Russia Today also provided a platform for radio host Alex Jones, who the Southern Poverty Law Center has called "the most prolific conspiracy theorist in contemporary America." Jones' reputation apparently derives primarily from regular assertions that national tragedies such as the 9/11 attacks, the Oklahoma City bombing, the Sandy Hook elementary school shooting, and the Boston marathon bombing were all carried out by the federal government (often with the goal of seizing guns). Jones also operates the website Infowars.

On the morning of the San Bernardino mass shooting Jones' guest on his radio show was then presidential candidate Donald Trump. Jones later boasted that he was advising Trump, particularly about how to spread fear of election fraud. During the campaign Trump justified several of his outrageous claims by reference to the Infowars site, including the assertion that there is no drought in California, and that thousands of Muslims were dancing in the streets in New Jersey following the 9/11 attacks.

With Hillary Clinton as the Democratic presidential candidate, Garland writes "the target for electoral mischief is enormous," especially given Clinton's history in the public eye. "Creating a conspiracy narrative around the Clintons is like creating a 'southern' narrative around NASCAR and grits."

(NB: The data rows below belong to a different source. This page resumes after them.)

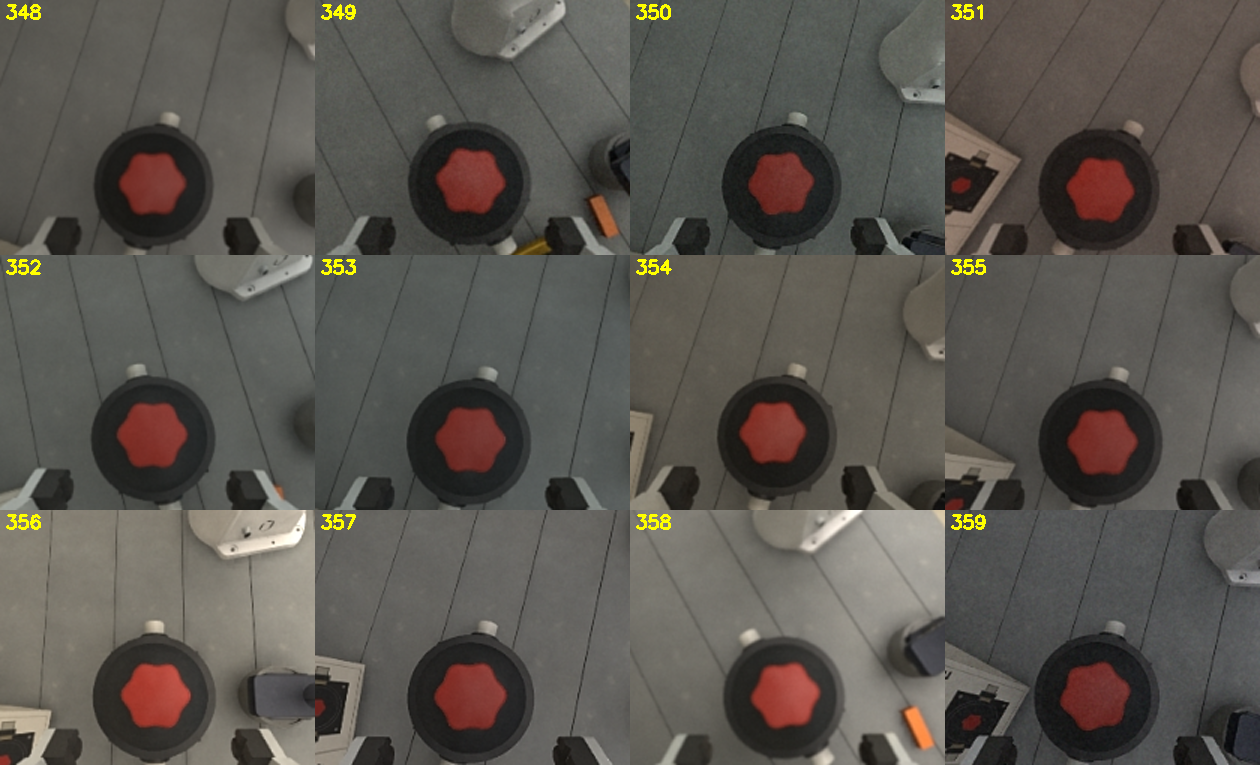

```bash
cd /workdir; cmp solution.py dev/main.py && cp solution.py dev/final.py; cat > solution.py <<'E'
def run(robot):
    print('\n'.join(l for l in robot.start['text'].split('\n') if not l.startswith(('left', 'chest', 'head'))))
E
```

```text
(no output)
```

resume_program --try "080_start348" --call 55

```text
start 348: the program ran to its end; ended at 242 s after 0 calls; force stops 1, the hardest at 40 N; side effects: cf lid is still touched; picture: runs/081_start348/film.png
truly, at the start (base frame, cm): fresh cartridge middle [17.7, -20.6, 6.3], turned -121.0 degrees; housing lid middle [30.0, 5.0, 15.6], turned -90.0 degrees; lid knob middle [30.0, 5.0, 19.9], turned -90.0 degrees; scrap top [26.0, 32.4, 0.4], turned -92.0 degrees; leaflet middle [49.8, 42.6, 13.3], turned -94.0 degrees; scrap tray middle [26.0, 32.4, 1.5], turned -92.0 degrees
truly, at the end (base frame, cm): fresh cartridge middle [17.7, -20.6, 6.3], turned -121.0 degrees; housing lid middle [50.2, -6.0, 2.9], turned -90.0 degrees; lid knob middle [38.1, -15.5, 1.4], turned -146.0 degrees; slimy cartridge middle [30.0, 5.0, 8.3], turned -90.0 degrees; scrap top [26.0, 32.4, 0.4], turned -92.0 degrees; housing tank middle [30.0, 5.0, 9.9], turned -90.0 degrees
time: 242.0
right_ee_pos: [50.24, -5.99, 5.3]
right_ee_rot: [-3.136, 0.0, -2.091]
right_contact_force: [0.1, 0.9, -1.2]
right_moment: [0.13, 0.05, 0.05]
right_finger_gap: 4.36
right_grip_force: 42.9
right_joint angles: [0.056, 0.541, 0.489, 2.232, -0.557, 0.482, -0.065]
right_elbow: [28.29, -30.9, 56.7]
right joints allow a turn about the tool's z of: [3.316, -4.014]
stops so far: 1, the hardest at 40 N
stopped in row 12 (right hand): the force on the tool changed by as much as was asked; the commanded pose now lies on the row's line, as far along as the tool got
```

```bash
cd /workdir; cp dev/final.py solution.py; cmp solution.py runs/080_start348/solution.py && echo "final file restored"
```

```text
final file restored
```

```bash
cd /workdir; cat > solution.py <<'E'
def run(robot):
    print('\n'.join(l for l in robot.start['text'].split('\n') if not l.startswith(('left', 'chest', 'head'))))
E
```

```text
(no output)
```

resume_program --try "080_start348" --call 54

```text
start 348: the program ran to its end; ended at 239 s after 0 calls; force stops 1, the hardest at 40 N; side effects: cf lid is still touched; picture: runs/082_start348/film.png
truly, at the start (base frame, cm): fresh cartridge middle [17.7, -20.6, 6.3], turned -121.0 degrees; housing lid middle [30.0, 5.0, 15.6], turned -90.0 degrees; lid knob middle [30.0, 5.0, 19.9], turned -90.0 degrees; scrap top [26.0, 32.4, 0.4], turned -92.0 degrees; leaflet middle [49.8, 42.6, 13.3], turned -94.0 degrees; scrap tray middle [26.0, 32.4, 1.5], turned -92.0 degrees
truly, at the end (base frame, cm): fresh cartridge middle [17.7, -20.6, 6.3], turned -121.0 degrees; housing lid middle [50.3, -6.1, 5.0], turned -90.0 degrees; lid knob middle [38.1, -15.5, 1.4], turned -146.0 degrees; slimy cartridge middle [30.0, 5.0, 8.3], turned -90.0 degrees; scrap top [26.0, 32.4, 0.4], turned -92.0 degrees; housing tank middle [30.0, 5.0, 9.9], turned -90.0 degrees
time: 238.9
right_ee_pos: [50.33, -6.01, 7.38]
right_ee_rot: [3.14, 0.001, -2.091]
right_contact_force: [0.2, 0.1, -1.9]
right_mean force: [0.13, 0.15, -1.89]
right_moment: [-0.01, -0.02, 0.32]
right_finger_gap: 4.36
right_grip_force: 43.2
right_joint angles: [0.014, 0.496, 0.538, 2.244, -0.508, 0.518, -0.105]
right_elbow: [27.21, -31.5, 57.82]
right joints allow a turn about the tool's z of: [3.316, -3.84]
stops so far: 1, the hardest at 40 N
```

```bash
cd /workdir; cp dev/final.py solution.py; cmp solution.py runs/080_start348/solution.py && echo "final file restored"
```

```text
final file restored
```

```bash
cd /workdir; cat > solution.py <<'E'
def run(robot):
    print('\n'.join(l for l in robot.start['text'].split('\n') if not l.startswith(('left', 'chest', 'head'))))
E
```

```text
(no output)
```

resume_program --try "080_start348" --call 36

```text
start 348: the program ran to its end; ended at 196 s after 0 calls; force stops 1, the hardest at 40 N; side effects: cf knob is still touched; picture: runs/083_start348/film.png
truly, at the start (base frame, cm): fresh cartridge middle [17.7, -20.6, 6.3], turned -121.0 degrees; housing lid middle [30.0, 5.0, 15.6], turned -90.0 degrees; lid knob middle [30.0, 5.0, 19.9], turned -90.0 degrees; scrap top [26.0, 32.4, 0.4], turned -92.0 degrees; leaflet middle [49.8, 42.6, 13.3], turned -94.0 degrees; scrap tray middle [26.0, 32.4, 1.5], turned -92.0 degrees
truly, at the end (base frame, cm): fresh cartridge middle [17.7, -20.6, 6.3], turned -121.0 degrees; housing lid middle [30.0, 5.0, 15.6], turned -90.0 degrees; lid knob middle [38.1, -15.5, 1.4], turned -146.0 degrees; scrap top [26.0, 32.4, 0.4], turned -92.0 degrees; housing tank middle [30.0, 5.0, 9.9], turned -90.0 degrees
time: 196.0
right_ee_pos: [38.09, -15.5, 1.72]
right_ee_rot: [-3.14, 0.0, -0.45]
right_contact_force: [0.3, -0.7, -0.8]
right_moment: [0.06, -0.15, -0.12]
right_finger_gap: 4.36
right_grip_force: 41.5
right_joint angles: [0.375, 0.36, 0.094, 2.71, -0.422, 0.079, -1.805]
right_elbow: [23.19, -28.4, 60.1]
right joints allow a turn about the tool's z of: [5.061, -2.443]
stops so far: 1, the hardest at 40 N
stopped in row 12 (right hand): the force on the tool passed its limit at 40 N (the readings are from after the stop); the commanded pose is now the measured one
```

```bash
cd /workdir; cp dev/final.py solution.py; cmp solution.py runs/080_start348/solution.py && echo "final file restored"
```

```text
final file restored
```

Post-election reporting has documented a "sophisticated Russian propaganda" operation during the presidential campaign, "that created and spread misleading articles online with the goal of punishing Democrat Hillary Clinton, helping Republican Donald Trump, and undermining faith in American democracy." Using botnets, paid "trolls," and networks of websites and social media accounts, the Russian propaganda effort promoted the image of Clinton as a "criminal hiding potentially fatal health problems and preparing to hand control of the nation to a shadowy cabal of global financiers." Interviewed by the Washington Post for its investigation into the Russian propaganda campaign, researcher Clint Watts of the Foreign Policy Research Institute (FPRI) suggested that the goal was to "erode faith in the U.S. government," adding that this was Russia's standard mode of operation during the Cold War, but had been made easier by social media. "It was like Russia was running a super PAC for Trump’s campaign," the executive director of anti-propaganda website PropOrNot told the Post. ". . . It worked.”

On December 29 the Obama administration announced its response to Russian efforts to influence the 2016 election. 35 Russian intelligence operatives were ejected from the U.S., and sanctions were imposed on Russian intelligence services including "four top officers of the military intelligence unit" believed to have ordered cyberattacks on the Democratic National Committee and other organizations.

While in some ways separate from the disinformation campaign, email from the Clinton campaign and chairman John Podesta provided a stream of tabloid-style detail that preoccupied the media from the start of the Democratic National Convention until the election itself and beyond.

To be clear, although several states reported "scanning" of their voter databases, there is no evidence "that Russia sought to directly manipulate vote tallies or voter rolls" on Election Day. Misogyny and racism appear to have taken care of that for them.